The productivity industry has a structural incentive problem
Most productivity content is created by people who sell productivity products. Books sell. Courses sell. Apps sell. Frameworks sell. There's nothing wrong with that, but it creates a structural pressure toward addition. Every new framework is a new product. Every new tool is a new subscription. The incentive is to keep producing new things to adopt.
The result is a market that's extraordinarily good at generating new approaches and much less interested in examining whether the approaches actually reduce load over time. Founders who've cycled through multiple systems know this. The system works until it doesn't. Then there's another system.
We started from a different question: what if the load reduction doesn't come from adopting something new, but from removing something that's creating drag in what already exists?
Technical founders face a specific version of this problem
The founders who tend to work with Wuwehu are technically sophisticated. They understand how systems work. They can see the logic in a new framework and evaluate it accurately. That competence, though, creates a particular trap.

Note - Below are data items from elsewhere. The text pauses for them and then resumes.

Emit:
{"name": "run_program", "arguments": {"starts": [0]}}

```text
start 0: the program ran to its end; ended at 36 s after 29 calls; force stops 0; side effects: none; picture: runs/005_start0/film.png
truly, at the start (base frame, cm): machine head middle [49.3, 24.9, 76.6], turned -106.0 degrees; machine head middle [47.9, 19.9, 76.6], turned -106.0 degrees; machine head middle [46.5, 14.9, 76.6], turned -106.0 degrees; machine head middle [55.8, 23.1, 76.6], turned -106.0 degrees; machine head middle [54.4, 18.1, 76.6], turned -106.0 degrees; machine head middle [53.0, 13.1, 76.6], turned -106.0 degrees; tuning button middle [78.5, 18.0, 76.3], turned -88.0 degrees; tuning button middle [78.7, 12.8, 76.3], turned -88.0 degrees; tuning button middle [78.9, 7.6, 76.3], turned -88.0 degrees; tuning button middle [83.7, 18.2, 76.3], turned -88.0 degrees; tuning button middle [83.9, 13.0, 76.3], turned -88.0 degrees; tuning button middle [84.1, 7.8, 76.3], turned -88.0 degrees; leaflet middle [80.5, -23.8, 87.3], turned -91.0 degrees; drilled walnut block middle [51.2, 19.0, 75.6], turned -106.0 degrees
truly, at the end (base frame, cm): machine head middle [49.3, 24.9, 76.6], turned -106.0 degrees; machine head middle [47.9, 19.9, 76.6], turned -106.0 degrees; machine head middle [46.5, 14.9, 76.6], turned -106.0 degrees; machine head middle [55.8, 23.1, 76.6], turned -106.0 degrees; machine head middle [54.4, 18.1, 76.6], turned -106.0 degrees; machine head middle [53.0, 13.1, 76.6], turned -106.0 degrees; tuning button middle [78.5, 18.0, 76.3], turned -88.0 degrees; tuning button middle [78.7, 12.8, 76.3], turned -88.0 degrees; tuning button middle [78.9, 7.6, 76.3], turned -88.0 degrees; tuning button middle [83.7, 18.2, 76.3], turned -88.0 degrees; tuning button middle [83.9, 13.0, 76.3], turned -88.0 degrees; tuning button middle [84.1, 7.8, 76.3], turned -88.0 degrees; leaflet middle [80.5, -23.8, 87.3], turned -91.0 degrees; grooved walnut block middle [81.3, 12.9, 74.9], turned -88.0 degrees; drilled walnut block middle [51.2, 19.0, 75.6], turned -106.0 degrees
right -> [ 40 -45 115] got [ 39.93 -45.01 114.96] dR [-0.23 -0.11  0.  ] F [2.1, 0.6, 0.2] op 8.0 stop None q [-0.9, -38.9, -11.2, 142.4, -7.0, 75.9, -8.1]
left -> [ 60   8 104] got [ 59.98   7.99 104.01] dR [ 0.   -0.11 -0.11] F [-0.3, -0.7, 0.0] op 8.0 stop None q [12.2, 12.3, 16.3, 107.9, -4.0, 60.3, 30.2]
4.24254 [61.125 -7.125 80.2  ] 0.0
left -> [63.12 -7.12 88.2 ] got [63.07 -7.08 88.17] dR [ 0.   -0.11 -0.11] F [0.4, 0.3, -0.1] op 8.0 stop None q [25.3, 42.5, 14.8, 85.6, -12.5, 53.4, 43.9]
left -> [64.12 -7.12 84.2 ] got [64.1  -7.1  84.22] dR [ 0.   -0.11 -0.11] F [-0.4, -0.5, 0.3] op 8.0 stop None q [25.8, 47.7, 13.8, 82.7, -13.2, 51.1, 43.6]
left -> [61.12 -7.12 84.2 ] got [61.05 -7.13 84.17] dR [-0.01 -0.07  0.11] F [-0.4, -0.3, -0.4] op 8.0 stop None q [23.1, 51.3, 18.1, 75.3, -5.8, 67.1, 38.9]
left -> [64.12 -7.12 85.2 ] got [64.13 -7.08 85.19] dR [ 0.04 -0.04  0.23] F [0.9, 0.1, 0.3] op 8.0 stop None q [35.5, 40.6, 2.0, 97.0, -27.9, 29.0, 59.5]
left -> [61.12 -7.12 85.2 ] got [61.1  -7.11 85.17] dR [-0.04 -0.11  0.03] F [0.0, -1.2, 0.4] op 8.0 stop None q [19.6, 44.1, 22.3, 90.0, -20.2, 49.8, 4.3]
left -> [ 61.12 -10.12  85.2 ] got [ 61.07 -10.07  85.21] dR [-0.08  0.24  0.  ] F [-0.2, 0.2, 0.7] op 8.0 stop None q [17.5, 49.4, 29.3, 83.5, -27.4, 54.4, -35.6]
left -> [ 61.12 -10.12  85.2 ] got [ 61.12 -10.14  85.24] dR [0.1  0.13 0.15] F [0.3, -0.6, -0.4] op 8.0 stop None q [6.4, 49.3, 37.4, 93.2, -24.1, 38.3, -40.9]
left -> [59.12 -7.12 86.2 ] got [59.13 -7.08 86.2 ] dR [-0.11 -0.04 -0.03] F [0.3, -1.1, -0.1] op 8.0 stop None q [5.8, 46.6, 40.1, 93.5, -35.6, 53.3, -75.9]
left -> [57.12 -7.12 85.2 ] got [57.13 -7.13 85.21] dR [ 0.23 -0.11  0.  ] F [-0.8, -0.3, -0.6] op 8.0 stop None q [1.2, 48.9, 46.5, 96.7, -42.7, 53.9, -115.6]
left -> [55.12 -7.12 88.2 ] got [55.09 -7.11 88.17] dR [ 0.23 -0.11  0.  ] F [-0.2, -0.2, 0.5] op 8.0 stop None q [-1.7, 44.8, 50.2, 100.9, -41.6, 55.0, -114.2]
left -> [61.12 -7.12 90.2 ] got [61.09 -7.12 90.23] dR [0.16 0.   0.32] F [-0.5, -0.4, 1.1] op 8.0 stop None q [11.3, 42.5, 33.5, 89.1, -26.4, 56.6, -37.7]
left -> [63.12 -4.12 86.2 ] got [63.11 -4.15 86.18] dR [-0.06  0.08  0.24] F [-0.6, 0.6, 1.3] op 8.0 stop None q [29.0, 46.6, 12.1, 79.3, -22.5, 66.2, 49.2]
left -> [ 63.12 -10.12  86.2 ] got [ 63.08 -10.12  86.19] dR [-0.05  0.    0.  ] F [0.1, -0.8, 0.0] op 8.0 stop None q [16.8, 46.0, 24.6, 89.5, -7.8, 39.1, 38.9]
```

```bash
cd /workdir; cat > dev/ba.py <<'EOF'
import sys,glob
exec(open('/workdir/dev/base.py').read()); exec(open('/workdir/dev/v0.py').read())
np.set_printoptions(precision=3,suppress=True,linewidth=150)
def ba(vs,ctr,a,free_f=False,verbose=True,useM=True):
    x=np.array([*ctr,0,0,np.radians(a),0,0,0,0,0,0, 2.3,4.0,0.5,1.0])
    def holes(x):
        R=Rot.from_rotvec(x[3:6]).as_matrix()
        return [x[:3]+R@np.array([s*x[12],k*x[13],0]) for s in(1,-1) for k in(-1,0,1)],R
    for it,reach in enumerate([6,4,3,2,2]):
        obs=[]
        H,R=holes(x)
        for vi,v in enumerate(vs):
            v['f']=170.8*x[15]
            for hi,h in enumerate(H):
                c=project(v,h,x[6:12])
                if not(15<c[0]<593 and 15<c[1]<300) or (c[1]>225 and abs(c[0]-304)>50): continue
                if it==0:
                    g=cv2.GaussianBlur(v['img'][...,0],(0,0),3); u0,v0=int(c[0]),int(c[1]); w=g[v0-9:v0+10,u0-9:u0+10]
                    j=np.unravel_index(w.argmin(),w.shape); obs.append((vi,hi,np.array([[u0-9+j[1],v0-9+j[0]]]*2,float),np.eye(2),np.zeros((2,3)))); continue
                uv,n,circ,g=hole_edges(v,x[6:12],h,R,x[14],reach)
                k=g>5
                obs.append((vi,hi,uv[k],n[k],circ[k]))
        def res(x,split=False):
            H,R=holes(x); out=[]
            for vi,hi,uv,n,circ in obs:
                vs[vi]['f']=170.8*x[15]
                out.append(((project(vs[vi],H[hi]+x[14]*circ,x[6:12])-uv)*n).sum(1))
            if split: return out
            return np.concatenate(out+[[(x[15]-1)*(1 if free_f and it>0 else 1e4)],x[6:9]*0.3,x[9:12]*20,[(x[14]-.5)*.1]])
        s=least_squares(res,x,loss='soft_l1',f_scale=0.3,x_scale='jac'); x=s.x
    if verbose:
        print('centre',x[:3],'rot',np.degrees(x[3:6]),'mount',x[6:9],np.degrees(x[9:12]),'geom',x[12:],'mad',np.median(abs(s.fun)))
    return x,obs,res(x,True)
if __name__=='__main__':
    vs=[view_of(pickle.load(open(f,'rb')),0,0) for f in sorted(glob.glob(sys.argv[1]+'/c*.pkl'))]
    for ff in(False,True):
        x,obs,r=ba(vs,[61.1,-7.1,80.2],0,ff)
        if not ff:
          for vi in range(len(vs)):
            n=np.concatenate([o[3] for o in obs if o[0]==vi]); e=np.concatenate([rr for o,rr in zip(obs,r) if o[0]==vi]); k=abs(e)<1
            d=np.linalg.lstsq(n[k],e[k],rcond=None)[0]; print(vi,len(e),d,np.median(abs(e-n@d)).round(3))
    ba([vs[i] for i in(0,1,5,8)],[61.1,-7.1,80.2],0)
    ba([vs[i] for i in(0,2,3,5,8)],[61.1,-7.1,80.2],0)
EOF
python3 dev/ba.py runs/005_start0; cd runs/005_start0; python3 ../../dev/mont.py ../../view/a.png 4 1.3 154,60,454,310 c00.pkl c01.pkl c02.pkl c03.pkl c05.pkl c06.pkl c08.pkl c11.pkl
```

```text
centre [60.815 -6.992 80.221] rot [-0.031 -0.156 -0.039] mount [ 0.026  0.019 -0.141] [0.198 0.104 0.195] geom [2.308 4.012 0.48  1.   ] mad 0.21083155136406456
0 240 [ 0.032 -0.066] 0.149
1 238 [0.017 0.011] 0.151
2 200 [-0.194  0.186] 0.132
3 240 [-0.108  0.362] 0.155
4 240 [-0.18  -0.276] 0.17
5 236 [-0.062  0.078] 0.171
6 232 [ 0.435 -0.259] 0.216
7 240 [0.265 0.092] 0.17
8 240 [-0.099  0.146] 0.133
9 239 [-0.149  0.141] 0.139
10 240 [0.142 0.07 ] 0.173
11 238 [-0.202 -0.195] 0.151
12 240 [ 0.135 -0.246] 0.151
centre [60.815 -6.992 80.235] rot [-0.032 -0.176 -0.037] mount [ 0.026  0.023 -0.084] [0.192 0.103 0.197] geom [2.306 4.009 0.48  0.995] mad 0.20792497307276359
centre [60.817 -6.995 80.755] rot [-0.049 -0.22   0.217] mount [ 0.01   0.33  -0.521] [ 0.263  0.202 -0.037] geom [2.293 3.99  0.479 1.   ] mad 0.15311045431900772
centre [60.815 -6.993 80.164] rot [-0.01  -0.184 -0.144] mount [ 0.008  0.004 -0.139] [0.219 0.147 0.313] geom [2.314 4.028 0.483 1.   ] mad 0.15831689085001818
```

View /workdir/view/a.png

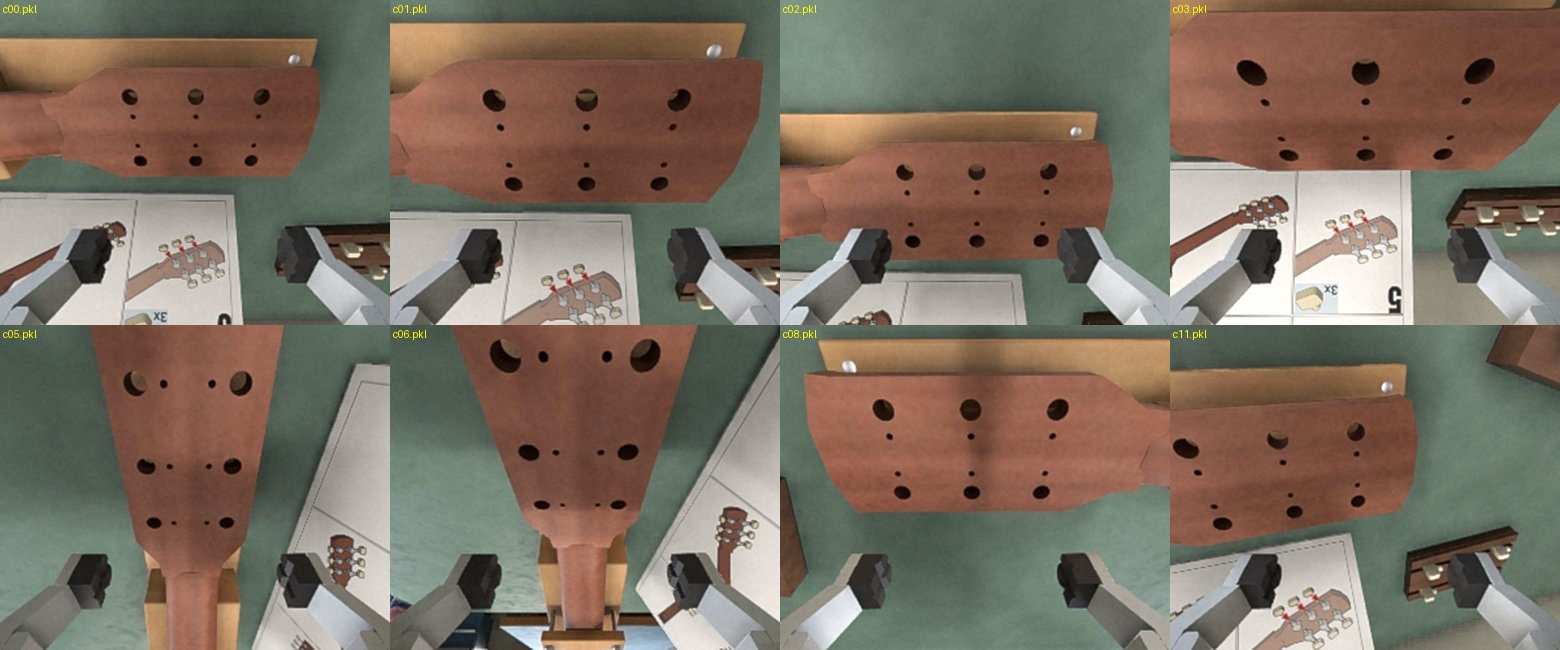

When you can understand and implement a new system, you're more likely to try it. When you have a builder's instinct, your default response to a broken thing is often to build a better version. So technically skilled founders tend to accumulate more systems, not fewer. The inbox is managed by a system. The tasks live in a carefully designed project management setup. The calendar has rules. The problem is that each system adds its own maintenance cost. The meta-work of managing the systems starts to rival the actual work.
This is different from the founder who never built any system at all. That person needs structure. The technically skilled founder usually needs less of it, not more.
"Complexity is not a sign of sophistication. In an operational context, it's usually a sign that something needs to be removed."
What friction actually is
When we use the word friction, we mean something specific. Friction is any point in an operational process where energy gets absorbed without producing proportional output. It's not the same as effort. Useful work requires effort. Friction is the portion of effort that doesn't go anywhere.
Some friction is obvious: a meeting that could have been an email, a decision that recurs every week because it was never resolved properly. Some is subtle: a tool that requires a minor mode switch every time you use it, a communication norm that generates slightly more back-and-forth than necessary. The subtle friction is often more damaging because it's invisible. You don't notice each individual instance. You just notice that you're tired at the end of a day when nothing that hard happened.
Locating and naming friction precisely is a significant part of what the work involves.
Why the removal approach works when addition doesn't
There's a practical reason. When you add a new system, you're asking yourself to carry the weight of learning and maintaining it on top of what you're already carrying. The benefit has to exceed that cost before you see any net gain. Often it doesn't, especially in the short term when adoption is highest and the system is least habituated.
When you remove friction from an existing system, you're reducing load directly. There's no adoption cost. The benefit shows up immediately in the context where you already operate. The calendar gets lighter. The inbox requires fewer passes. The weekly review takes half the time.
There's also a psychological dimension. Founders who feel overwhelmed often lose trust in their own judgment about what might help, because they've tried things that didn't work. Removal is easier to trust because you can feel it immediately. That restored trust matters. It's not a soft outcome — it's what allows the subsequent work to build.
What this work is not
It's not therapy, though the conversations can feel clarifying in ways that overlap. It's not consulting, though there's analysis involved. It's not a done-for-you service, though we work closely with founders on implementation.
The closest description is structured coaching focused entirely on a single variable: reducing the operational drag in how you run your business right now. The scope is deliberately narrow. We don't work on strategy or product or team culture except where those things are direct sources of operational friction. The focus is operational. The output is a lighter, more functional working life inside the business you already have.